夜已深,弘历洗漱罢了已躺下,他多年来都热爱游山玩水,对于住在陌生的地方从不会不适应,夜游西湖颇有些疲倦,本已有些犯困,可想到十二阿哥近来的事,少不得打起精神问皇后:“永璂没什么事吧,他这阵子是怎么了?”
皇后正托着烛台,将别处几盏蜡烛吹灭,心里一颤手中一晃,滚烫的蜡油滴落在手上,好在那疼痛一阵就过去了,她定下神对皇帝道:“听说男孩子到了这个年纪,都会有几年特别反骨,不肯听话不肯念书,觉得自己了不得起了,可以去闯荡了。比起臣妾来,皇上大概更明白吧。”
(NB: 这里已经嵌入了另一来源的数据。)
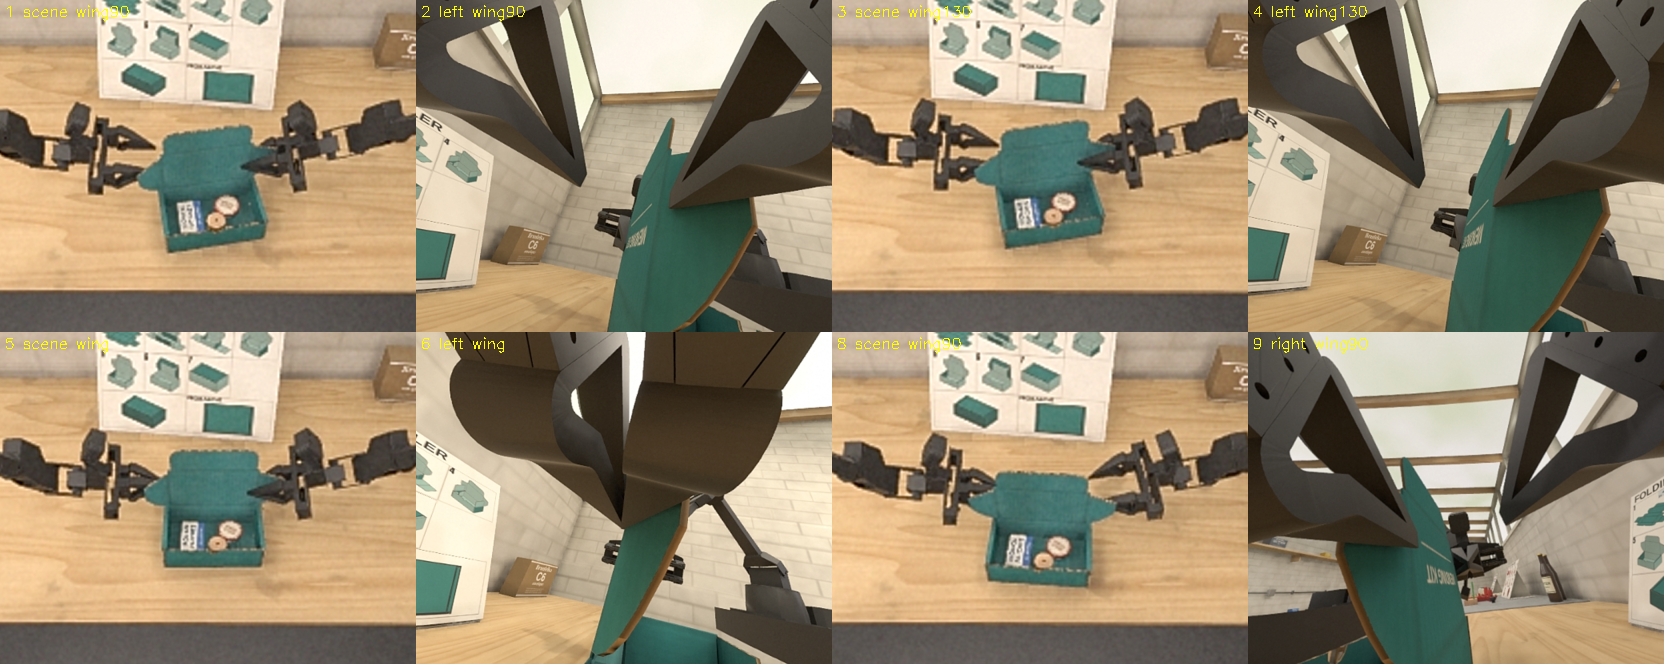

弘历笑道:“朕在永璂这么大时,康熙爷刚刚驾崩,先帝新君继位,朝廷终日紧张得让人喘不过气,不是这个亲王被贬为庶民,就是那个贝勒被发配边疆,朕就是有天大的胆子,也不敢在那时候反骨。皇额娘和额娘都管得很紧,直到朕后来住去阿哥所,才稍稍自由些,在那里见不到母亲,倒也多几分想念。”弘历想了想说,“你看,不如让永璂去阿哥所住,十一已经去了挺好的,这次南巡常见他去陪伴舒妃,或许永璂的性情也会变好些。”
皇后微微笑道:“那皇上以后,会多多管教他吗?”
弘历道:“是朕疏忽了,你一向安宁本分,朕对你十万分的放心,连带着孩子也这么想,忘记了男孩子本就不好教,你又失去了花荣,这些日子着实为难你了。”
“多谢皇上体恤,也是臣妾无能,但愿皇上以后,也能对永璂多几分教导和宽容,臣妾怕是无能为力了。”皇后这般说着,朝榻上的弘历行了大礼,“皇上,臣妾替永璂谢恩了。”